Le prévenu avait déjà voulu l’embrassé, mais elle avait pu fuir grâce à son fauteuil électrique, qu’elle n’avait pas ce 3 juillet. « Il a profité de sa vulnérabilité pour assouvir ses pulsions ». L’avocate moulinoise demande une expertise psychologique et une provision de 5.000 €.

« L’éloignement de sa famille a pu créer une pulsion, mais il cherchait quelqu’un à épouser pour avoir des papiers. N’a-t-il pas voulu améliorer sa situation administrative au risque de faire régresser une personne vulnérable ? », s’interroge la procureure Emmanuelle Fredon. Elle requiert une peine d’un an ferme avec maintien en détention et interdiction définitive de territoire français.
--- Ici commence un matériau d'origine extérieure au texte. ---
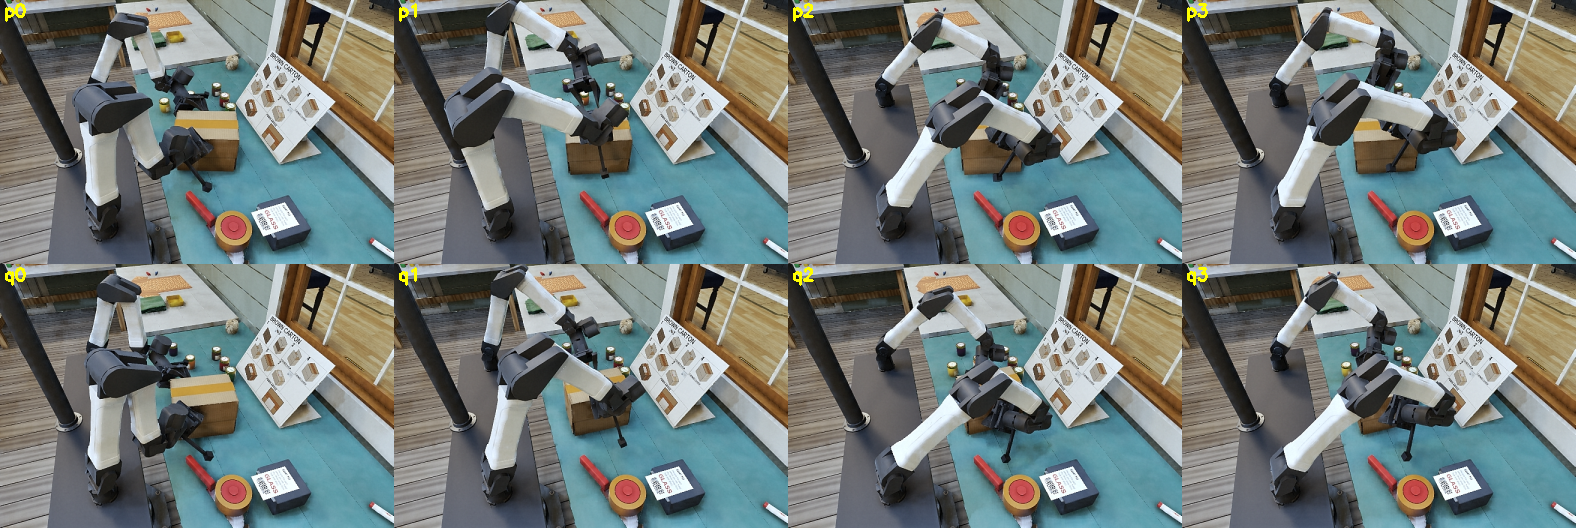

Avocate du prévenu, Me Totaro rappelle que son client, dont le casier est vierge, était décrit comme serviable, gentil, qu’il ne présente pas de caractère pervers, déviant. Elle souhaite un sursis intégral et une réduction de la provision.

L’ancien compagnon d’Emmaüs a été condamné à six mois ferme avec maintien en détention, interdiction de territoire pendant cinq ans. Une provision de 1.000 € a été accordée à la victime.

Pas d’expulsion définitive du territoire car Fofana a droit à une nouvelle chance.